Vers midi, 765 est en vue. Jeanpierre et Delcros ont rejoint la colonne qui stoppe pour faire reposer les blessés et les porteurs. Les commandants Delcros et Segrétain se rendent au PC de Le Page d'où ils reviennent avec de nouvelles instructions dans le cadre de la jonction avec la colonne Charton partie la veille de Cao-Bang. » A Cao-Bang, depuis le 1er octobre, le lieutenant-colonel Charton prépare le repli de sa garnison. Le calme règne dans la ville ; le 2 octobre, en même temps qu'il reçoit l'ordre d'évacuation de Langson, il fait miner la citadelle par le lieutenant Clerget du génie : 150 tonnes d'explosifs destinés à faire sauter les dépôts. Naturellement, les viets suivent attentivement les préparatifs. Parmi les officiers, nombreux sont ceux qui se demandent pourquoi passer par la RC 4 pour rejoindre un groupement déjà en difficulté alors que la RC 3 est libre et qu'une opération d'envergure (Phoque) se déroule vers Thaï N'Guyen. Mais les ordres de Constans sont là aussi impératifs et les légionnaires effectuent discrètement la destruction des moyens lourds, piègent tout ce qui peut présenter un intérêt pour les viets.
Le 3 octobre à 6 heures du matin, la colonne Charton se met en route. En tête, les quatre compagnies de supplétifs du bataillon Tissier chargées d'ouvrir la route, puis le 3e Tabor, le PC du lieutenant-colonel Charton et le 3/3e REI. En queue de colonne s'est rassemblée toute une population marginale ou plus ou moins compromise avec les Français et qui connaît trop bien le sort que lui réserverait le Vietminh.
Empruntant la RC 4, la tête de colonne atteint PK 124 en fin de matinée. Moins de six kilomètres ont été parcourus quand à la même heure, la citadelle saute dans une formidable déflagration. A 18 heures, alors que le PC de Charton se trouve à PK 117, la tête de colonne commence à subir le harcèlement léger des sonnettes viets. A la tombée de la nuit, la colonne, avec ses véhicules, ses canons et ses civils qui augmentent à chaque village, n'a parcouru que 18 kilomètres. Le 4 octobre au matin, compte tenu de la situation à Dong-Khé et des difficultés qui assaillent le groupement Bayard, dont il est maintenant à peu près évident qu'il n'atteindra jamais Nam-Nang, Charton reçoit l'ordre d'emprunter la piste Nam-Nang - Quang-Liet à travers la forêt.
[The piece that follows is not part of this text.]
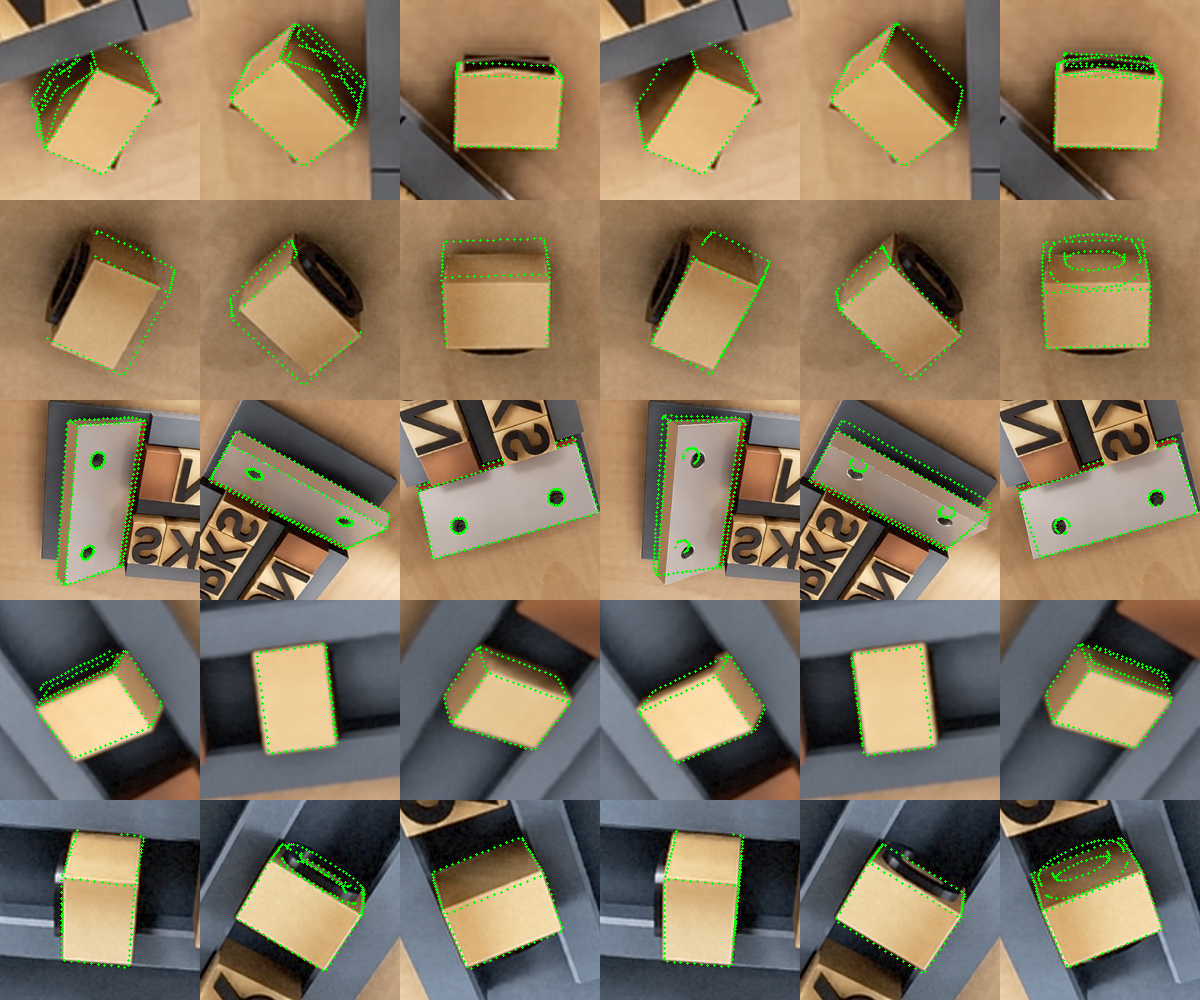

La piste qui mène à la vallée de Quang-Liet a presque totalement disparu ; il faut rouvrir au coupe-coupe. Mais pour le moment, bien que ralentie, partisans en tête, la colonne progresse en sécurité ; les viets se concentrant sur Le Page et à un degré moindre sur That-Khé. Tous les ouvrages de la place sont neutralisés les uns après les autres. Le poste 41-Est est détruit à son tour à l'issue d'un corps à corps qui coûte 7 tués, 30 disparus et 13 blessés à la petite garnison. Les rares survivants se replient sur le poste 45 qui subit lui-même un violent bombardement. Dans la nuit, le lieutenant Lathiere-Lavergne commandant la 3e compagnie qui tenait ces postes ordonne le repli sur That-Khé.